Immutable vectors are processed using bulk operations, such as maps, filters, and folds and not using the explicitly recursive approach often used by lists. This is due to the O(n) cost of `cons`. Incremental construction of immutable vectors is done by mutating a mutable vector and then freezing it, converting it into an immutable vector. Mutation is done either in `ST` or `IO`. The `primitive` package, which vector depends on, allows code to abstract over the underlying monad used in imperative code.
There are a number of higher level algorithms on vector defined in the vector-algorithms package (not proposed for inclusion at this point.)
- Uses a list-like API, which should be very familiar to Haskell programmers.
- Uses type families to get more efficient representations of unpackable data (e.g. primitive values, such as `Int`, and records thereof.)
- Abstracts over the monad in which algorithms working on immutable data runs in. This allows users to e.g. use mutable vectors in `IO` without having to litter their code with `stToIO` calls.
- The `vector` package depends on the `primitive` package, which is a thin wrapper over the `Array#` and `MutableArray#` operations provided by GHC. The package is somewhat of an implementation detail, but it is is independently useful as it provides a monad that abstracts over `IO` and `ST`, which would be needed for e.g. an hash table implementation in the `containers` package.
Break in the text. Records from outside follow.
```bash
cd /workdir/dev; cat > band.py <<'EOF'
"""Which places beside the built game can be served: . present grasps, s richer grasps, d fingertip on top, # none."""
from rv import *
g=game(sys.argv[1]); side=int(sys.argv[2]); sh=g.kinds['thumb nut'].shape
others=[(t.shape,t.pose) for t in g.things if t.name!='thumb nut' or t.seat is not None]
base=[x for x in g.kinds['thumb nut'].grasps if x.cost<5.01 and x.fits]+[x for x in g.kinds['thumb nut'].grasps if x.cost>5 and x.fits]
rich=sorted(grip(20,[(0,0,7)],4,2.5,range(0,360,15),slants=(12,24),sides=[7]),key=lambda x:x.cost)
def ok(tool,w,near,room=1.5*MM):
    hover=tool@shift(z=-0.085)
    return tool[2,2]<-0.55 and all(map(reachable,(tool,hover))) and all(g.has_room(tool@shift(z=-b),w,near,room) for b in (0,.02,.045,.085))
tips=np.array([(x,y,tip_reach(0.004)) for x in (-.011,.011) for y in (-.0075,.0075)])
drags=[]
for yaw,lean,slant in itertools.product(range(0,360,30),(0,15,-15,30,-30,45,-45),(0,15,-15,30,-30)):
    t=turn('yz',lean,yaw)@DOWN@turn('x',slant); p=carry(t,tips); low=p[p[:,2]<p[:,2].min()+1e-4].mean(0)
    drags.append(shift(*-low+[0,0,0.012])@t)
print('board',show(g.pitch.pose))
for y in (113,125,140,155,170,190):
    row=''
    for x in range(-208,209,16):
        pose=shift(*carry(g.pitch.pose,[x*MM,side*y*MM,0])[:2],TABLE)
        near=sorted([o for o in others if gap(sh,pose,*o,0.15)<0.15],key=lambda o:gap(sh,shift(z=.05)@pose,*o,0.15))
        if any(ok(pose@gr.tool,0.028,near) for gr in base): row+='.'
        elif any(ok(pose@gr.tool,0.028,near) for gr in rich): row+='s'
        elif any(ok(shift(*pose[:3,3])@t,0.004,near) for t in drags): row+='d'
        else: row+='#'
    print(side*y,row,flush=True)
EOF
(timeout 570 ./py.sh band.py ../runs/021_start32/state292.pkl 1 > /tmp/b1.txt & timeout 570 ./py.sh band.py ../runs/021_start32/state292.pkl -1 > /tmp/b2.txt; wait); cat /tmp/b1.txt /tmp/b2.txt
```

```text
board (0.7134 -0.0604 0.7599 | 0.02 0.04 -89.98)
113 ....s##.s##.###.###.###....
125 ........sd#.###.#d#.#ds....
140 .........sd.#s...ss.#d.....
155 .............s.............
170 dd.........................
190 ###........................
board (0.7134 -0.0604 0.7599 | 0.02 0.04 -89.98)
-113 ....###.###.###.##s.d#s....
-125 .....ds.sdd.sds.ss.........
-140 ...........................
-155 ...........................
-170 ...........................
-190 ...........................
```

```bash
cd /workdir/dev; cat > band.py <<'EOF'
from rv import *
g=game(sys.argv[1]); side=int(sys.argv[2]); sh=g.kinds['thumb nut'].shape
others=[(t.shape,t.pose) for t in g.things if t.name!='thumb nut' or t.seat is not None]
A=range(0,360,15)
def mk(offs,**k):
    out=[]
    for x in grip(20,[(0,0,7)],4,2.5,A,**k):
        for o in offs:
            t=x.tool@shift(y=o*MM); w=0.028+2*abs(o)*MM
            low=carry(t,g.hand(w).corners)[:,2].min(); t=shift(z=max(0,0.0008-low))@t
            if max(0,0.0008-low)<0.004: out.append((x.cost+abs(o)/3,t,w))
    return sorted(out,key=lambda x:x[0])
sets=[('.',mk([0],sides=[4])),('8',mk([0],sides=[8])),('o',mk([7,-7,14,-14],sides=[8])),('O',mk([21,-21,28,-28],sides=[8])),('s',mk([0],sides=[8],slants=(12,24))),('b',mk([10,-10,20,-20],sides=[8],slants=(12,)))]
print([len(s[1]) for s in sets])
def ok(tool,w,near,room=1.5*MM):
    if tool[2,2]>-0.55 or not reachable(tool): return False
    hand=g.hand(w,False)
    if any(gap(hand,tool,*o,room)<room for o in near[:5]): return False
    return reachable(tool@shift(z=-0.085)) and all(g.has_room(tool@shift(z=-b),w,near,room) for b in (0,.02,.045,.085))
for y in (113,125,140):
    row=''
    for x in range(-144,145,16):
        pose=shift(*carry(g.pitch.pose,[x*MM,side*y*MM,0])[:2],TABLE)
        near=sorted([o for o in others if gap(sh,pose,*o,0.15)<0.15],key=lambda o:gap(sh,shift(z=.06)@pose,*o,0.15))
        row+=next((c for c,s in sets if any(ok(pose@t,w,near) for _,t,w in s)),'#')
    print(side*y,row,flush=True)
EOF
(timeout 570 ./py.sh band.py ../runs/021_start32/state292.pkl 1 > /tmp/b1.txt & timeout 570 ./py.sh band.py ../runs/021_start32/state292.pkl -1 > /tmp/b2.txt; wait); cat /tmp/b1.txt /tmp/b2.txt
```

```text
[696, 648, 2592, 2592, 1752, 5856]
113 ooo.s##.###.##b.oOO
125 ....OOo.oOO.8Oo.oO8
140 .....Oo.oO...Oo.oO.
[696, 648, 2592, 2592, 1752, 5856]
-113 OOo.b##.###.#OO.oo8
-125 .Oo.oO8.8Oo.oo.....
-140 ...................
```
This package would also have to be included in the platform as well as there's currently no way to hide it. -- Johan
Decision: While the package name is maybe not ideal, we will include the package as is. We will not widely advertise its inclusion (it's mostly an implementation detail).
- The package has a large number (11) of `.Safe` modules, for the benefit of the SafeHaskell language feature. These modules cluttered the API and risk to confuse new users (who wouldn't want to use the API in a "safe" way?). I suggest they be moved into their own package that users of SafeHaskell can rely on. -- Johan
Decision: We will include a version of vector without the `.Safe` modules. The platform as a whole will decide on SafeHaskell's place in the platform separately, some time in the future.